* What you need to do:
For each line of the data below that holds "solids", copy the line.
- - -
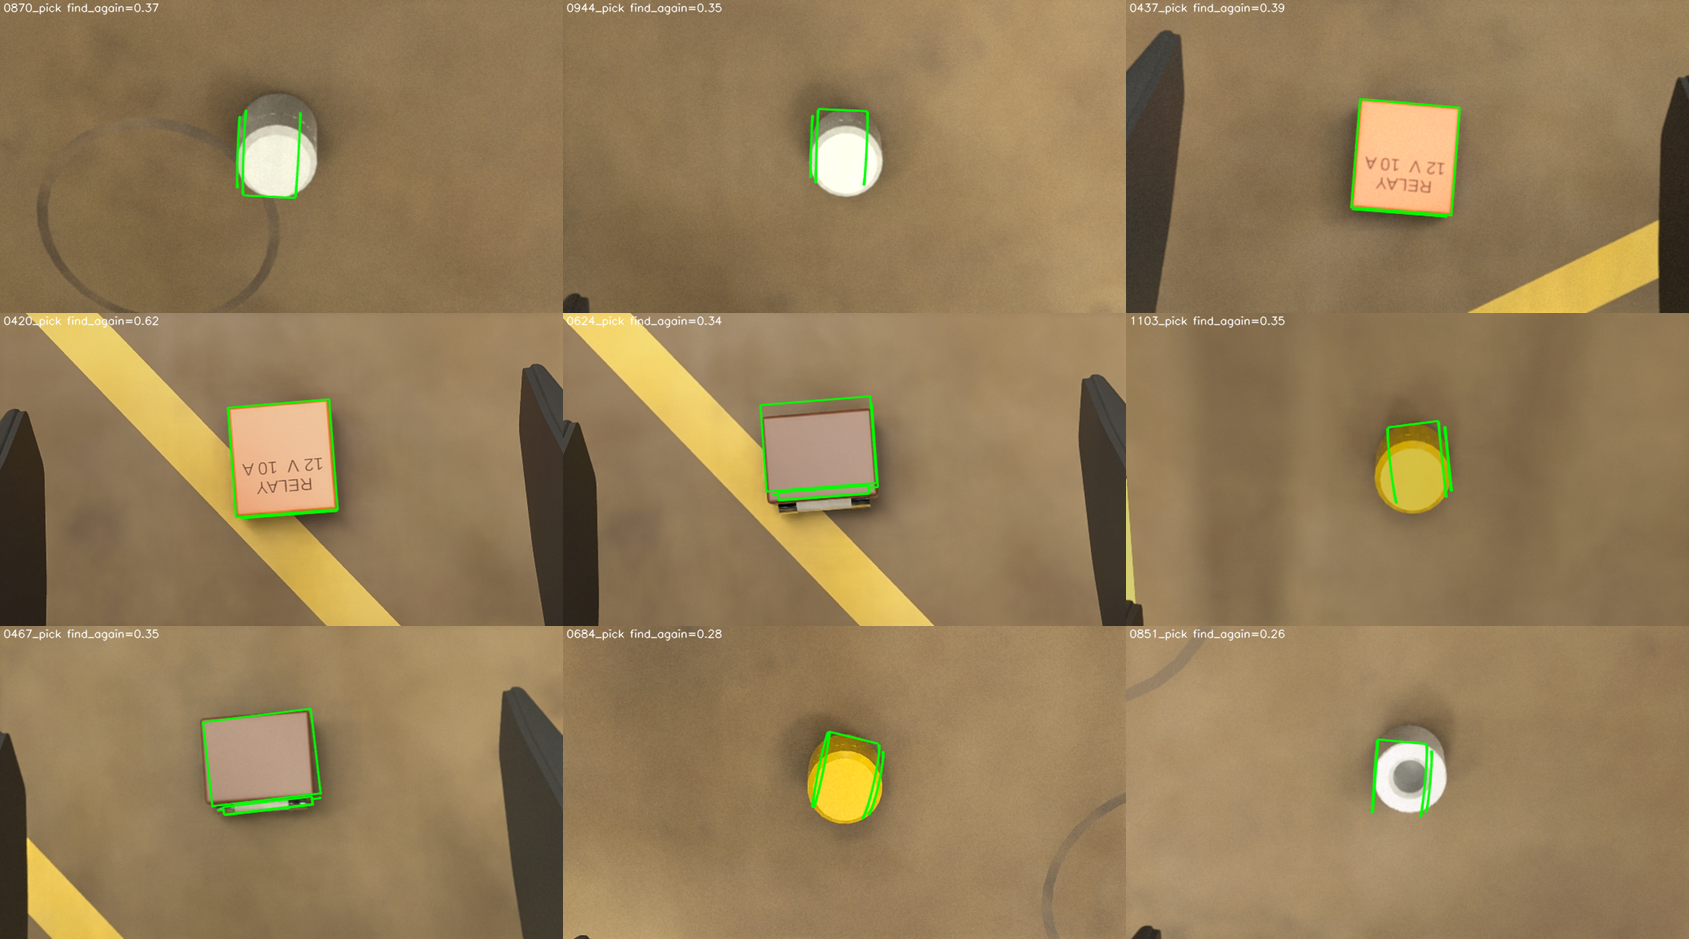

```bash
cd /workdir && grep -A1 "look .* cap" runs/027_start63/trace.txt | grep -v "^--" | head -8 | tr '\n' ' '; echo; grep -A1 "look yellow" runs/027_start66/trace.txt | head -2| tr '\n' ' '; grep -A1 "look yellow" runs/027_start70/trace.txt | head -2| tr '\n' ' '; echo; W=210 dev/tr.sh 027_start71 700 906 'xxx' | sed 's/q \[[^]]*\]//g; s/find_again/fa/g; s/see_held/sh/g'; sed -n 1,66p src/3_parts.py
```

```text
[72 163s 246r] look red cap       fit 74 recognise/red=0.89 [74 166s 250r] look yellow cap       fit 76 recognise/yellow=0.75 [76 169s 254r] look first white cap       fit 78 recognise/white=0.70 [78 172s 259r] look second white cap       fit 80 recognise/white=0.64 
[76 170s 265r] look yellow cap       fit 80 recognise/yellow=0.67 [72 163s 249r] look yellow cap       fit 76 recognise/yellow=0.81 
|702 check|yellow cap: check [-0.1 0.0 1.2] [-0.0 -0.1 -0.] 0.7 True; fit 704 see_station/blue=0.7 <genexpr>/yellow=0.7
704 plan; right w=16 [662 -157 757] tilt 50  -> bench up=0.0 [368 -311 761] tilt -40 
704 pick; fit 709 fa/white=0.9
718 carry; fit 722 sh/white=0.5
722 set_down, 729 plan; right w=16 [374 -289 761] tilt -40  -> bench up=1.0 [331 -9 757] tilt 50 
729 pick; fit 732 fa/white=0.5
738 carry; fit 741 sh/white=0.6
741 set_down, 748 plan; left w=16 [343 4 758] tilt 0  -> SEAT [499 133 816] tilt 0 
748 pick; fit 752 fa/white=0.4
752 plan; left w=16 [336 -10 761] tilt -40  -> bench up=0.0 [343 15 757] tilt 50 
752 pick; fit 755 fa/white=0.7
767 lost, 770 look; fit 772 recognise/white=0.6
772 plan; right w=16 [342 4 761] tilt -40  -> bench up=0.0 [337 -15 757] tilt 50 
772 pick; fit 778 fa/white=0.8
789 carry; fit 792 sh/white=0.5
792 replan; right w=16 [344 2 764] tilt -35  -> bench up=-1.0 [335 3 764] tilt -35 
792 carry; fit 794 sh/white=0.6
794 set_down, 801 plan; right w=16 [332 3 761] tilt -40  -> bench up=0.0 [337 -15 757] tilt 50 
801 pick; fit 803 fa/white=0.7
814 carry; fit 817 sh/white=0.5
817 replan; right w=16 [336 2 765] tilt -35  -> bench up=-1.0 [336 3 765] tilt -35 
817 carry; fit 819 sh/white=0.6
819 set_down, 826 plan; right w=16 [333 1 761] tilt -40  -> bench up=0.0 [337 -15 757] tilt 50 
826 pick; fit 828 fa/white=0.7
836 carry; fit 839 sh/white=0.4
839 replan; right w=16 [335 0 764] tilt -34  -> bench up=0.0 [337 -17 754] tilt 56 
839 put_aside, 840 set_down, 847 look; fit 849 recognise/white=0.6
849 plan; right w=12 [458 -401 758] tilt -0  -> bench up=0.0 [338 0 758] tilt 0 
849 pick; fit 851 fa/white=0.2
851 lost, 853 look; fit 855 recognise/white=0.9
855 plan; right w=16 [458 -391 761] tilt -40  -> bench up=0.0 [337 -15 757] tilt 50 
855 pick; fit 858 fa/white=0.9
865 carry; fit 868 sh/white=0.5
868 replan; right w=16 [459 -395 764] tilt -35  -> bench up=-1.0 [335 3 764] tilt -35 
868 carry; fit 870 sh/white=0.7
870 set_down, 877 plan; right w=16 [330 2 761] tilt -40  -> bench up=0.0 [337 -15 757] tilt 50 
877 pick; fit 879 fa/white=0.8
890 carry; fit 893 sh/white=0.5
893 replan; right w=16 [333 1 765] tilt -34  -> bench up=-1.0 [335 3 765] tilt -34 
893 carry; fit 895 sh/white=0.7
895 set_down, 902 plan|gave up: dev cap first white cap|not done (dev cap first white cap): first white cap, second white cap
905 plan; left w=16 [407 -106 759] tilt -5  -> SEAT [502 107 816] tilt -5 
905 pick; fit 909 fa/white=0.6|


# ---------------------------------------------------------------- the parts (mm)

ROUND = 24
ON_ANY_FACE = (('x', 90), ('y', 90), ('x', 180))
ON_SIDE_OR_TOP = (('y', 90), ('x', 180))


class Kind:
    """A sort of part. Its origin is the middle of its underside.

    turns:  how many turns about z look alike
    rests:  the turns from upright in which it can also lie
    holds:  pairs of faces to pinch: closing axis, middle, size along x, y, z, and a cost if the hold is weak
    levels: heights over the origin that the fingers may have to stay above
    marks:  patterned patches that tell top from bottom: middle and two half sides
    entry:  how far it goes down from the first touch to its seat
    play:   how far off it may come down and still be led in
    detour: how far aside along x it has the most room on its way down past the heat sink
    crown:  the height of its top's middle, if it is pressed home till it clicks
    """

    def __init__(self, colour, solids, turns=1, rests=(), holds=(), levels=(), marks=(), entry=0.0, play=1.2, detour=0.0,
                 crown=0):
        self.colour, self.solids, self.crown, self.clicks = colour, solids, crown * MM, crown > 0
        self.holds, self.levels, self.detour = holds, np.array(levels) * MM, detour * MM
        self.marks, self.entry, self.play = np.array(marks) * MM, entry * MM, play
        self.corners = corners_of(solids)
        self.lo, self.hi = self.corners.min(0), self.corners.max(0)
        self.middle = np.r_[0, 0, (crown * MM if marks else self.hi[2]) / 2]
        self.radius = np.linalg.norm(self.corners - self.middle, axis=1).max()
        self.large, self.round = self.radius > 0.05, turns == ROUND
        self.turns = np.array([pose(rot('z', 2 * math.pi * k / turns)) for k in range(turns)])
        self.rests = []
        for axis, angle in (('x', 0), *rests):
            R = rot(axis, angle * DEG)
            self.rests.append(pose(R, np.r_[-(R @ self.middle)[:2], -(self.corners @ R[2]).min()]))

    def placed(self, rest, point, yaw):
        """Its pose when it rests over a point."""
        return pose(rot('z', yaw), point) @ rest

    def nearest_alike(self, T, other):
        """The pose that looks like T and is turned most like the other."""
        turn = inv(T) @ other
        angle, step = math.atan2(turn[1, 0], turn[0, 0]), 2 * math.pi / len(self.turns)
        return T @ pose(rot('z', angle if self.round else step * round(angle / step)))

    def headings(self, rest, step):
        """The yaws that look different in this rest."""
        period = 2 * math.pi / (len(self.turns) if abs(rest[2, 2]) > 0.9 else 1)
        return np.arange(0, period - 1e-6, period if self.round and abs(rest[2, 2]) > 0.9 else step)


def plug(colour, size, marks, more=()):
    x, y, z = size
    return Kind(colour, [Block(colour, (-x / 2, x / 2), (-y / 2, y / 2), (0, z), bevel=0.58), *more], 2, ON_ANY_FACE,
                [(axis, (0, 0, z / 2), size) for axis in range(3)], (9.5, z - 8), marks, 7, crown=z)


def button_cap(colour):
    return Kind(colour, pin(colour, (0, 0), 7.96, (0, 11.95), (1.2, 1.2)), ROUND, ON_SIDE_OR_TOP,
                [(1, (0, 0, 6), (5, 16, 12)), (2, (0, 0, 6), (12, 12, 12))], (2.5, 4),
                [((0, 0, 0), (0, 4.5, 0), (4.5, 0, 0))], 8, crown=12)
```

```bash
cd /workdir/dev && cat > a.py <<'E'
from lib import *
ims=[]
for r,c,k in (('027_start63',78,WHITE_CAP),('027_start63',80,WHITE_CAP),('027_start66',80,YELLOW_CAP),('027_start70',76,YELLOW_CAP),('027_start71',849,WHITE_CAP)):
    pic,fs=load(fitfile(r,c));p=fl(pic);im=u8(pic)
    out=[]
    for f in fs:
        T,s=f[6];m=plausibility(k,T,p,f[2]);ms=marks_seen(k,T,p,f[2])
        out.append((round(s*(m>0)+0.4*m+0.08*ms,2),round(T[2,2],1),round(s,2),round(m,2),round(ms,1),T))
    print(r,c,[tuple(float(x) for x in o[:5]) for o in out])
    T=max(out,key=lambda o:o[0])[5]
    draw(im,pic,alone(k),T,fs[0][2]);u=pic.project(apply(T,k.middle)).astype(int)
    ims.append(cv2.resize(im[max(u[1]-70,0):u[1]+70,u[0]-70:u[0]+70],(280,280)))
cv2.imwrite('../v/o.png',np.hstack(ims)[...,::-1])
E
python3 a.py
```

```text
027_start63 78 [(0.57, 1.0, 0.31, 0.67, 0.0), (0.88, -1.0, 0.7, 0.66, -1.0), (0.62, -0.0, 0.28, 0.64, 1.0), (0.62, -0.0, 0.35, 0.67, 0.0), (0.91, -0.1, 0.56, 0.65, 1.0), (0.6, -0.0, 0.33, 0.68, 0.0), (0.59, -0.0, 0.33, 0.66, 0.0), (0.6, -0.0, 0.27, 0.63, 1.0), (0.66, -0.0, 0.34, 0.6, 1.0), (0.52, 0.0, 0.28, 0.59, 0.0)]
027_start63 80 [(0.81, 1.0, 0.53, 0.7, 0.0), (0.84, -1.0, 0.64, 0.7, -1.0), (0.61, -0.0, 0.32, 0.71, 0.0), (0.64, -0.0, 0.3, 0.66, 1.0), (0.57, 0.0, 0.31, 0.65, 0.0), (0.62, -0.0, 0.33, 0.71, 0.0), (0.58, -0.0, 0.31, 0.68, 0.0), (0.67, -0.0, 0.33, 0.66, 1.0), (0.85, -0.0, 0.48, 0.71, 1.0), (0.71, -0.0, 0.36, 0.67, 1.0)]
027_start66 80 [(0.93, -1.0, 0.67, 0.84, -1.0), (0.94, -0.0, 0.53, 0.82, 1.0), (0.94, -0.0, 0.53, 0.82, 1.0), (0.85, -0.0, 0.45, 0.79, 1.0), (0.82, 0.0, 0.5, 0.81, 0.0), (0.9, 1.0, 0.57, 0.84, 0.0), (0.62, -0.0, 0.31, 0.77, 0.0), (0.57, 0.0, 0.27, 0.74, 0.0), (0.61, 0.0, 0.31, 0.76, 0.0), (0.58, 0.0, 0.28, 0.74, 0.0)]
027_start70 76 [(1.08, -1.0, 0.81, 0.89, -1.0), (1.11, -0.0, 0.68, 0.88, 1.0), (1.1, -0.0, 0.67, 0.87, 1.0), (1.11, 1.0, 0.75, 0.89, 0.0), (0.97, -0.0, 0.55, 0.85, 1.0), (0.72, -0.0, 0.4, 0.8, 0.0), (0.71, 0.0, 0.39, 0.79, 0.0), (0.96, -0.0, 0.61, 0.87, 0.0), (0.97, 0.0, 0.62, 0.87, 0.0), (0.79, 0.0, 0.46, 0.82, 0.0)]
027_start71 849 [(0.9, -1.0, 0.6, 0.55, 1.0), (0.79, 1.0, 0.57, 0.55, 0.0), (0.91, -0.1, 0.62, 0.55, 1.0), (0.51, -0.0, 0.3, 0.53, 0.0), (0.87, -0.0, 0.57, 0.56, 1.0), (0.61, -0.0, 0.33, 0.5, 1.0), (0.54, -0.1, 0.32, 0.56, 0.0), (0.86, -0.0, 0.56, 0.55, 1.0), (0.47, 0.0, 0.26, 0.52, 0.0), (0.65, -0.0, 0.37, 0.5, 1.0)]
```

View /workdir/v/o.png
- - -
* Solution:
    def __init__(self, colour, solids, turns=1, rests=(), holds=(), levels=(), marks=(), entry=0.0, play=1.2, detour=0.0,
        self.colour, self.solids, self.crown, self.clicks = colour, solids, crown * MM, crown > 0
        self.corners = corners_of(solids)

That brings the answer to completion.